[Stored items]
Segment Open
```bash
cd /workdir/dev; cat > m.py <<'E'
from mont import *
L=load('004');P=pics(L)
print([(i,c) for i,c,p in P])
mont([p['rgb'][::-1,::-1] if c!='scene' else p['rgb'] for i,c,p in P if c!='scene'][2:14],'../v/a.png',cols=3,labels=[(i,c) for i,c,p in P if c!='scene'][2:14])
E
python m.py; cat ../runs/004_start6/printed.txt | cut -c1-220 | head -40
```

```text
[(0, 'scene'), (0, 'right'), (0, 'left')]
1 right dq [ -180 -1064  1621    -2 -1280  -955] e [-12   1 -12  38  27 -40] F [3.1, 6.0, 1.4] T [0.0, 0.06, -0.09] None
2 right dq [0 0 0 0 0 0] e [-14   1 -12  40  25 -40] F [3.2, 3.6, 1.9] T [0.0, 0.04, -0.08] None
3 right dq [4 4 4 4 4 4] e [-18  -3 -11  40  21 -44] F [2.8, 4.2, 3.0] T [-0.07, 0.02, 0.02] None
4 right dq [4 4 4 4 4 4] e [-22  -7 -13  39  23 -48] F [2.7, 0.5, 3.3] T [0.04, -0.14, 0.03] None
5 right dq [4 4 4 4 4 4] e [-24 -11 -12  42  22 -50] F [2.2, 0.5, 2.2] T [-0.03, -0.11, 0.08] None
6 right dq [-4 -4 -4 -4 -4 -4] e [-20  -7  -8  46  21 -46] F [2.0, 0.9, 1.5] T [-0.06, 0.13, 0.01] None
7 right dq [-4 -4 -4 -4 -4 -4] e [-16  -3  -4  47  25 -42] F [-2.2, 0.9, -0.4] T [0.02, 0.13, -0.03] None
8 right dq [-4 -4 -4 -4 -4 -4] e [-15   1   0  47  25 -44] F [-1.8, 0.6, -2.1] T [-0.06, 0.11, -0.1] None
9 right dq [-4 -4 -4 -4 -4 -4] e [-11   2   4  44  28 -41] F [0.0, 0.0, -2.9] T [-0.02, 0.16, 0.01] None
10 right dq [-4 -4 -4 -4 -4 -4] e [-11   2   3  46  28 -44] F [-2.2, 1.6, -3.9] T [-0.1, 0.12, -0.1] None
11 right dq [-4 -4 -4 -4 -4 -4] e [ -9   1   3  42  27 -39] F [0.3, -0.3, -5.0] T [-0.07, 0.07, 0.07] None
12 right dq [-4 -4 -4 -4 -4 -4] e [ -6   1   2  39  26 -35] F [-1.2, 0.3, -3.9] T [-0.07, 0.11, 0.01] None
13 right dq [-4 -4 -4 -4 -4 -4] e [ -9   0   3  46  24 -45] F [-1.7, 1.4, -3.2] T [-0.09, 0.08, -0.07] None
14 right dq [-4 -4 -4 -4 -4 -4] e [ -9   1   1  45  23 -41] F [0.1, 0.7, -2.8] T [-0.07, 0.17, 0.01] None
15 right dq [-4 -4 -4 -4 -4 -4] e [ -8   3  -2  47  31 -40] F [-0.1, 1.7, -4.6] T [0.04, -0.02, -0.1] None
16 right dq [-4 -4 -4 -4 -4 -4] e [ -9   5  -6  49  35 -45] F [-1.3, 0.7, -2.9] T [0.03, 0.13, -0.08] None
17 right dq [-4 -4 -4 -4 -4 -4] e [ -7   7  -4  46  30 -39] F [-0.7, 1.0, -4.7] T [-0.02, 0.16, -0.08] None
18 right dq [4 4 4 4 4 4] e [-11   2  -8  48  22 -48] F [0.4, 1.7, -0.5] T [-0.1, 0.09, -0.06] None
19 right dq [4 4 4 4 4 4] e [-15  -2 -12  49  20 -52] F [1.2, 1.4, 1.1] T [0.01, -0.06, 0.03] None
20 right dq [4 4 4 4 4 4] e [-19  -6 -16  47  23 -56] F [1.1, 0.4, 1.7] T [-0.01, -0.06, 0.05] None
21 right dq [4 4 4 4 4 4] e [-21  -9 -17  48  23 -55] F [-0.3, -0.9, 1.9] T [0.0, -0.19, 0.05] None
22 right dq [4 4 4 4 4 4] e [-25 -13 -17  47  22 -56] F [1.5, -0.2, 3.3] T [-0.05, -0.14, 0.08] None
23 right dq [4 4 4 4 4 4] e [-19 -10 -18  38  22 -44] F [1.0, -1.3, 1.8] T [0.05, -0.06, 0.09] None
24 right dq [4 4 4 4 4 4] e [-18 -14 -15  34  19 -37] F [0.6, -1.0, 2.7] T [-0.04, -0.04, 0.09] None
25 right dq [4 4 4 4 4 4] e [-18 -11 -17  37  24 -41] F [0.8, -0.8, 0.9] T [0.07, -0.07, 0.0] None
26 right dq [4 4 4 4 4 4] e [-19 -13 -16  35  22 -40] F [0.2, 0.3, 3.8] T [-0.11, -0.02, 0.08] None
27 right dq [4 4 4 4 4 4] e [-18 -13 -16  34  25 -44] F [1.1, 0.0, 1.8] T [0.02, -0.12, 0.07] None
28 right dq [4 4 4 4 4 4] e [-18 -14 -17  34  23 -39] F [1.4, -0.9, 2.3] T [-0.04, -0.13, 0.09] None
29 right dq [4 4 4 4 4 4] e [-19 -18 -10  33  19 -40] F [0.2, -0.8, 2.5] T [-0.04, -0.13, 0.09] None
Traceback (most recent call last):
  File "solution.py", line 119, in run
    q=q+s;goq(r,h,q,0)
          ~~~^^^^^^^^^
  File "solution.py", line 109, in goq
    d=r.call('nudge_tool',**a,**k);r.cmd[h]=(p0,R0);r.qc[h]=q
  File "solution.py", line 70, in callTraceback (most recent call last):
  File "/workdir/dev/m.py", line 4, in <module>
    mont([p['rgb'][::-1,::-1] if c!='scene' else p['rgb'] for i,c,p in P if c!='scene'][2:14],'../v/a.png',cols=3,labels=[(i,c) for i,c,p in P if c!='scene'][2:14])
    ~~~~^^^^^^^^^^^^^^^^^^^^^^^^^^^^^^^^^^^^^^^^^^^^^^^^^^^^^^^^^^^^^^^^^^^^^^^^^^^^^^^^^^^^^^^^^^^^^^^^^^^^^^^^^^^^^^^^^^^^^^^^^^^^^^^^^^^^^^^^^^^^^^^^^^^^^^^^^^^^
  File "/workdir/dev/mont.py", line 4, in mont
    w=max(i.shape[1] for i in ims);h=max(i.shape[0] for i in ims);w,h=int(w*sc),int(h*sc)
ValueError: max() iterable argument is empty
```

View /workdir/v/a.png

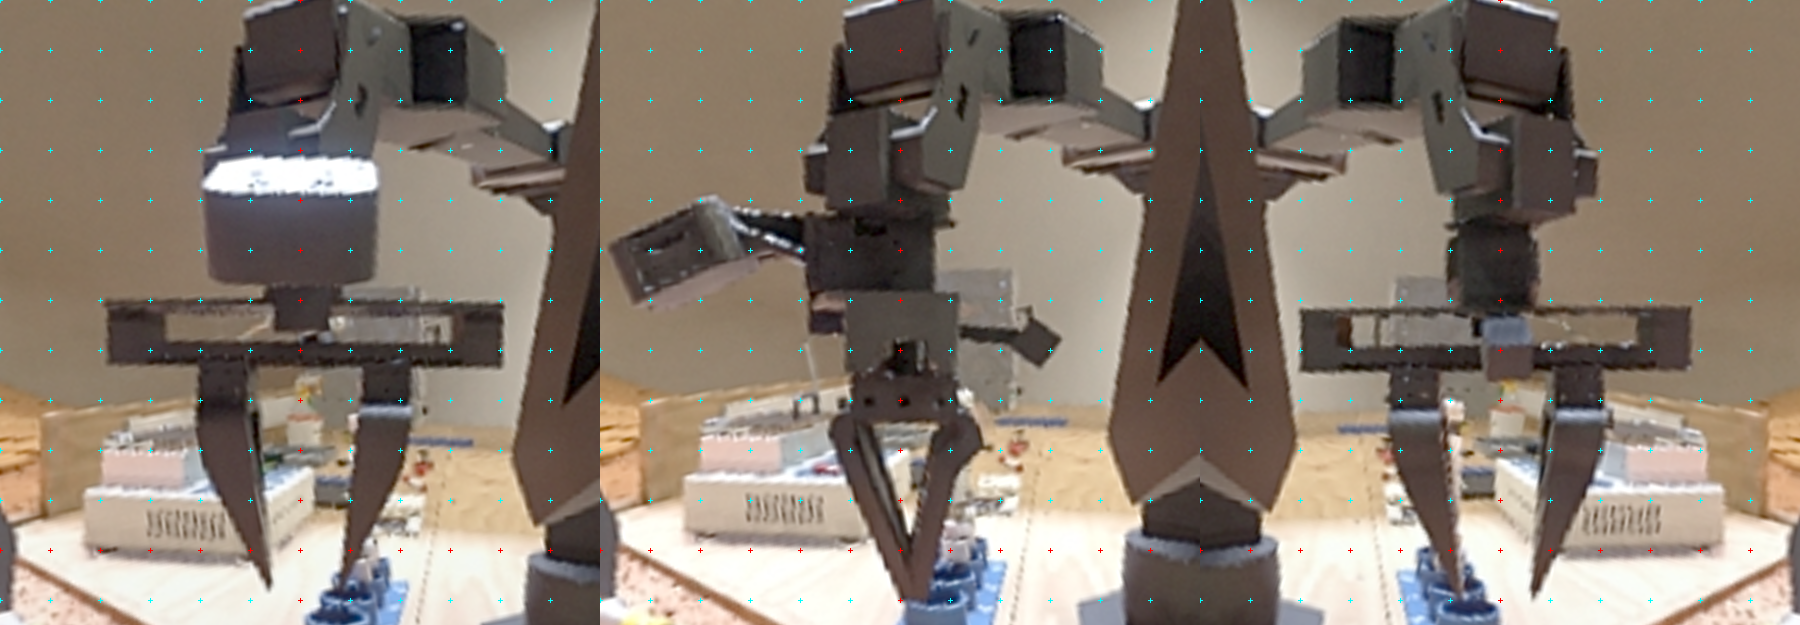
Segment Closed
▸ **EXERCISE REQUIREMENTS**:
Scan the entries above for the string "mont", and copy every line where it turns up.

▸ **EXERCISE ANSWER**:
from mont import *
mont([p['rgb'][::-1,::-1] if c!='scene' else p['rgb'] for i,c,p in P if c!='scene'][2:14],'../v/a.png',cols=3,labels=[(i,c) for i,c,p in P if c!='scene'][2:14])
    mont([p['rgb'][::-1,::-1] if c!='scene' else p['rgb'] for i,c,p in P if c!='scene'][2:14],'../v/a.png',cols=3,labels=[(i,c) for i,c,p in P if c!='scene'][2:14])
  File "/workdir/dev/mont.py", line 4, in mont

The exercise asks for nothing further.